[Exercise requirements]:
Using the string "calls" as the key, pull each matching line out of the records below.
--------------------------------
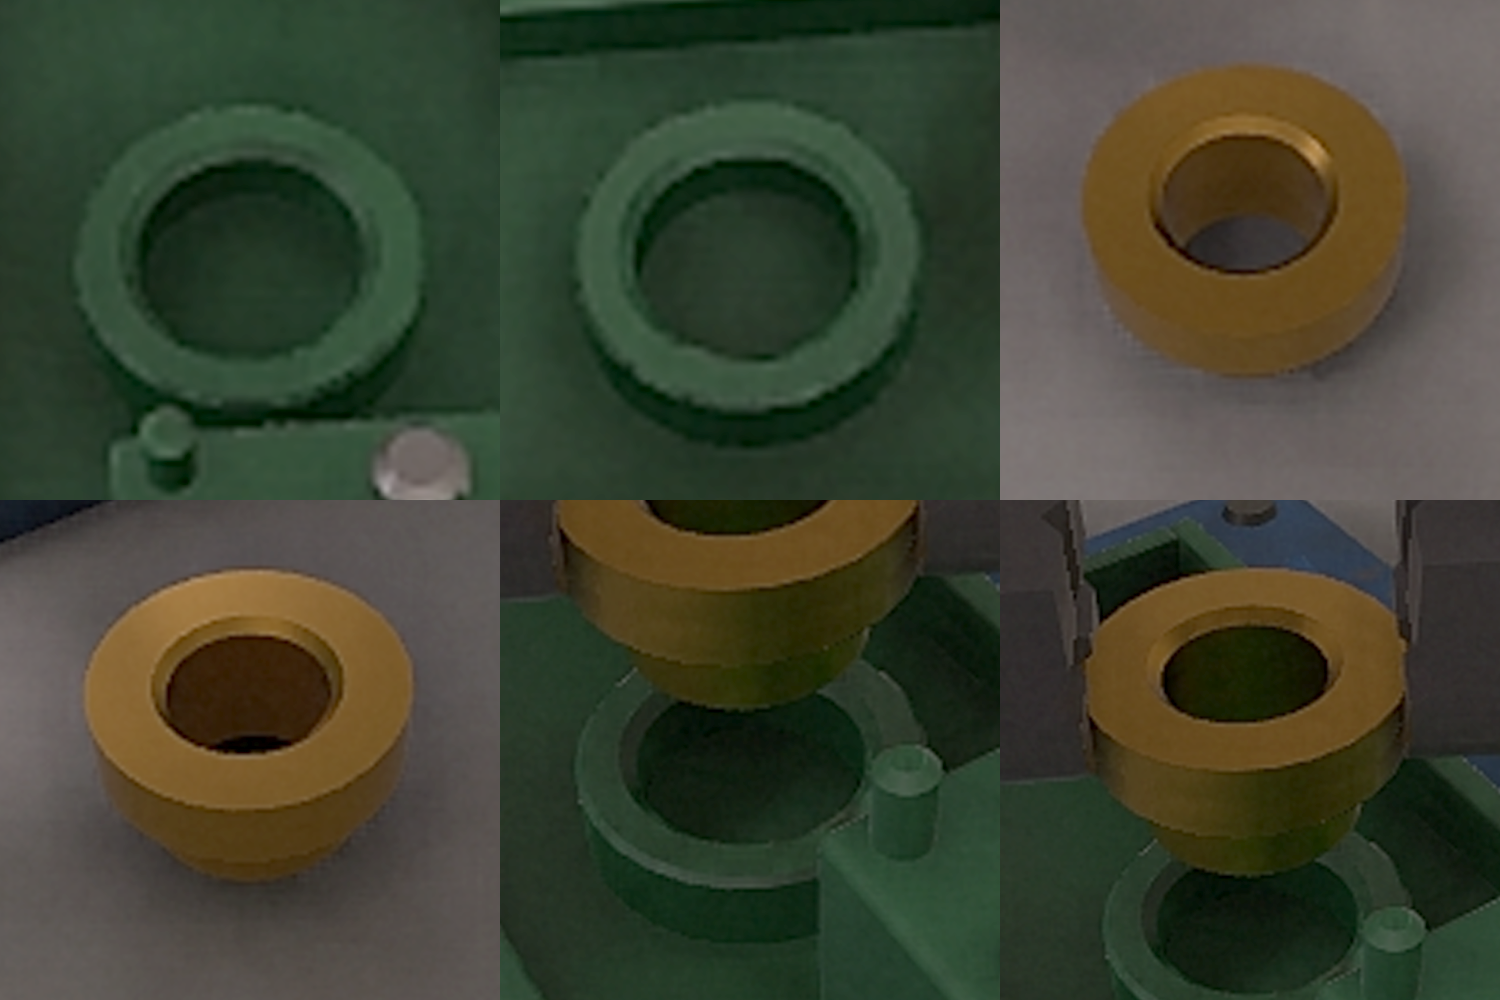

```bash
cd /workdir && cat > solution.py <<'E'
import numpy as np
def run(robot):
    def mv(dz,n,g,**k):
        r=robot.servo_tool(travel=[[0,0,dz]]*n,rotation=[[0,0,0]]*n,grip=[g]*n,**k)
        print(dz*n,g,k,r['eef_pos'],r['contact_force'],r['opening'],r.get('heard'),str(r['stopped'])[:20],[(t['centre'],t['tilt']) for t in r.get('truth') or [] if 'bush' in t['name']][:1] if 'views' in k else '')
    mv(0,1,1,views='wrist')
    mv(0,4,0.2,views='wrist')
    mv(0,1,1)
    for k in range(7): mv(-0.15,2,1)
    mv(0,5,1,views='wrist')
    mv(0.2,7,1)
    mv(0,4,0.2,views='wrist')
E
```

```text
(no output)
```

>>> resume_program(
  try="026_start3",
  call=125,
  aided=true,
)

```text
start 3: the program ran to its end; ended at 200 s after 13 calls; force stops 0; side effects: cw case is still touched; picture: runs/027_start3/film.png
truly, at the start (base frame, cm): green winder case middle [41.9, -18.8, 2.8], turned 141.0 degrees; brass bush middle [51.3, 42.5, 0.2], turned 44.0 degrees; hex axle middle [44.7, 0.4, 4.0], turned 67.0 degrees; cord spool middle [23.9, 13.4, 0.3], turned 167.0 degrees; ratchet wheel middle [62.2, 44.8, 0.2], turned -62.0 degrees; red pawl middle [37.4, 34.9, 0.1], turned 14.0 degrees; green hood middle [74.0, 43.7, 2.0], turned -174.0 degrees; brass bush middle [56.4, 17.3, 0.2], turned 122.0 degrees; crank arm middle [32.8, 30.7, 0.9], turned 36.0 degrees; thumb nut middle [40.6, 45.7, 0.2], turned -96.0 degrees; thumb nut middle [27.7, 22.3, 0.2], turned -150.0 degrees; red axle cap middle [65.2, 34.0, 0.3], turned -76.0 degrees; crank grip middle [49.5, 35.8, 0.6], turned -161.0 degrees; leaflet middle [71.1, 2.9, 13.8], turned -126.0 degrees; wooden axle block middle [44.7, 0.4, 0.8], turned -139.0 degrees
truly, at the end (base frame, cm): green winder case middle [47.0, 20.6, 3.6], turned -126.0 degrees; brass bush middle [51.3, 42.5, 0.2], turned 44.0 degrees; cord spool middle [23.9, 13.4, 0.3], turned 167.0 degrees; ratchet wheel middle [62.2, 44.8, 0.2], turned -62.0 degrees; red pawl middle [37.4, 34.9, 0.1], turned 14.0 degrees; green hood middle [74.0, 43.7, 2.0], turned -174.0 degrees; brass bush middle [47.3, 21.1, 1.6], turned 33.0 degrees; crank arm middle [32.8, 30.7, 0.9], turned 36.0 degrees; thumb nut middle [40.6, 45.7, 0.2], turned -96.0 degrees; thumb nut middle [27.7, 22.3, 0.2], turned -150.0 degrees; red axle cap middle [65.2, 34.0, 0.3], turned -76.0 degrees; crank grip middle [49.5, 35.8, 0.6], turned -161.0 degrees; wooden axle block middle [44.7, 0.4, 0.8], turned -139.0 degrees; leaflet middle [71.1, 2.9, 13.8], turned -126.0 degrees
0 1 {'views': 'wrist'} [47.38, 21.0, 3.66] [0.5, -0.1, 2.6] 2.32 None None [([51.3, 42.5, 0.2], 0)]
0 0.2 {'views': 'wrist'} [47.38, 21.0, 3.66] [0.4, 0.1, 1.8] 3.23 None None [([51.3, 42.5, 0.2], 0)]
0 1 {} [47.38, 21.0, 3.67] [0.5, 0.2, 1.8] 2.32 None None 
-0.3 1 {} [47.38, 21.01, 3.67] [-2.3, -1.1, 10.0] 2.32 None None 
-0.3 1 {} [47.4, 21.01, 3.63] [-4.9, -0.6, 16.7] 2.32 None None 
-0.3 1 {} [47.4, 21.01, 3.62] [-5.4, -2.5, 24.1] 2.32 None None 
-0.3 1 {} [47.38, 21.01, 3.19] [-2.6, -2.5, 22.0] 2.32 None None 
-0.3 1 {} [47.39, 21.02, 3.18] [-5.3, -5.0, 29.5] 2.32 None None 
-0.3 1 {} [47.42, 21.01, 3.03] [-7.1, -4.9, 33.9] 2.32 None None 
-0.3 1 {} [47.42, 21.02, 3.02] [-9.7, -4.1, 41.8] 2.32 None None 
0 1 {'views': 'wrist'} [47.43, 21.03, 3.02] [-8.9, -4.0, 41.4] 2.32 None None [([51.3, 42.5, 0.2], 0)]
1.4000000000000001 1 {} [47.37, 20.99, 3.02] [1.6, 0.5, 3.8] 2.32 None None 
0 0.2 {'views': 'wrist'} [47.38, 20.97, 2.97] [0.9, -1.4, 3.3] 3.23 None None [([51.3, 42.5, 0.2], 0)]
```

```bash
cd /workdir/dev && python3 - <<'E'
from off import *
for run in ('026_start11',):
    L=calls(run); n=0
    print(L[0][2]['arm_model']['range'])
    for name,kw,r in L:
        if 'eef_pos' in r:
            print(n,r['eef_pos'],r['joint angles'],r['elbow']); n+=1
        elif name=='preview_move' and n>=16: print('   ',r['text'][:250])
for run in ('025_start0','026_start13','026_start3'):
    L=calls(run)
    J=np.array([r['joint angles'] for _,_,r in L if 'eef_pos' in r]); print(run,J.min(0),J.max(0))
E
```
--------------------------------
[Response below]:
start 3: the program ran to its end; ended at 200 s after 13 calls; force stops 0; side effects: cw case is still touched; picture: runs/027_start3/film.png
    L=calls(run); n=0
    L=calls(run)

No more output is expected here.